The analogue output of the ZedBoards is converted using an active converter that additionally receives audio through the 3.5mm jack on the ZedBoard and combines the signals to achieve a fully-featured HDMI signal. By first applying this conversion, a homogeneous environment is created in which no further distinction by the signal source is necessary. To be able to monitor the output remotely, it is necessary to capture the video signals. A variety of capture cards are available for this purpose. USB2 capture cards are the cheapest but run into limitations when used on USB hubs since even USB3 hubs offer only USB2 badwidths to USB2 devices. Ideally, each capture card should be connected to its own USB port and no separate ports should share a hub internally. The Via Labs VL805-Q6 USB controller was identified as a fitting candidate due to its four separate internal ports. Multiple cards containing this controller were fitted to PCIe expanders. In this configuration, each board is directly connected to a dedicated capture card. In addition to the relatively high complexity of this setup, the number of resulting streams requires a powerful PC for further processing.
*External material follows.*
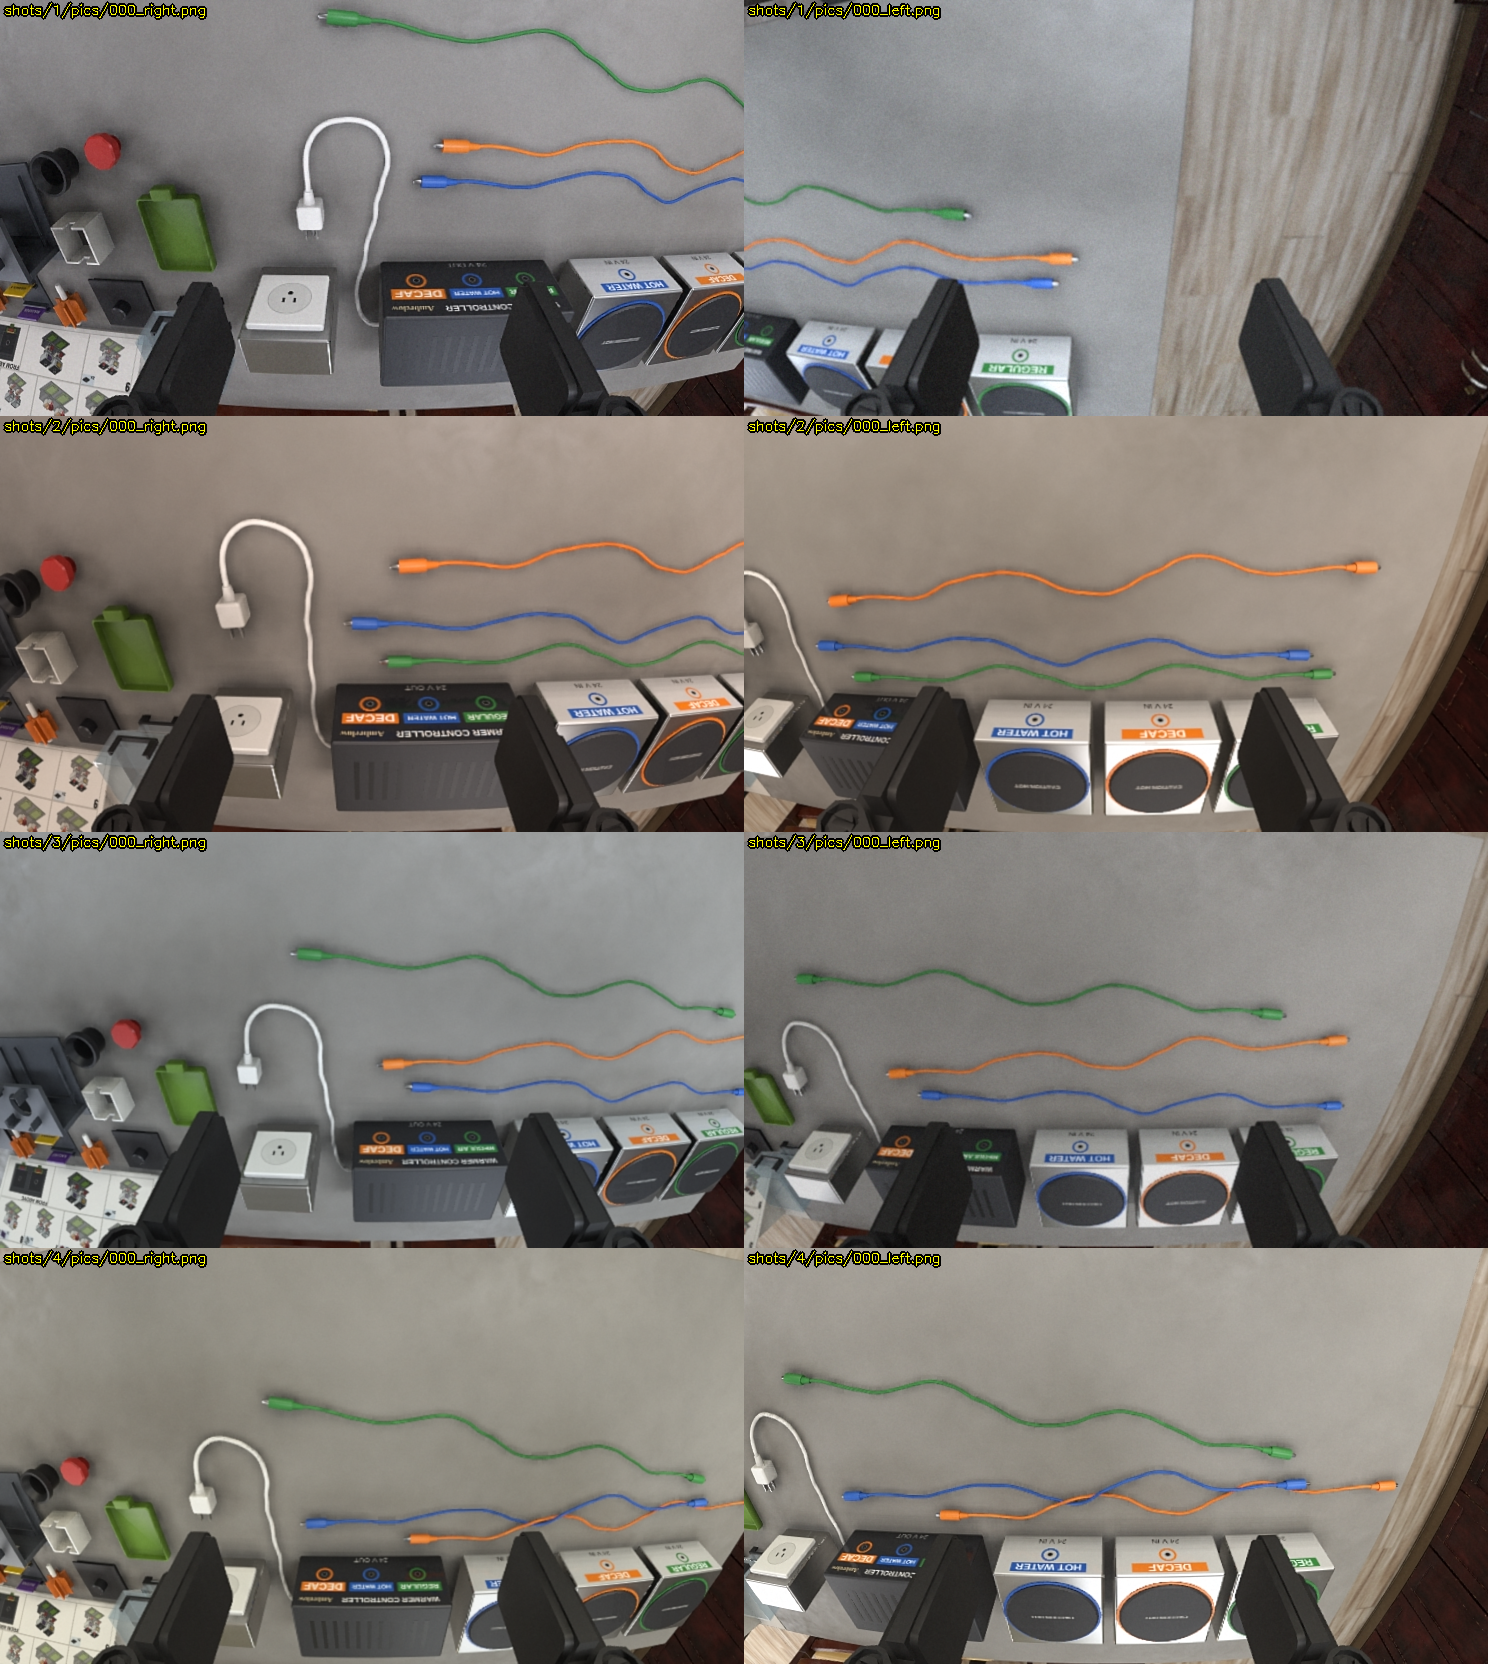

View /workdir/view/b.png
Therefore, as another approach, multi viewers were used to combine multiple board outputs into a single video stream to be captured. The multi viewer composites 16 1080p streams into a grid of four by four streams with a combined 4k resolution. This however adds complexity when audio is also to be captured since audio send to the multi viewer via HDMI is lost.
The USB capture cards are treated like webcams by the PC they are connected to. The Open Broadcast Software (OBS) application OBS Studio is used for scene composition and streaming. For load balancing, the capture PC should only sever a limited number of clients. It therefore streams the video composited of multiple board outputs as a single stream. This stream is then received by an nginx instance running in a VM and in combination with ffmpeg, separate streams for each board are extracted from the composite and can be embedded into any HTML document.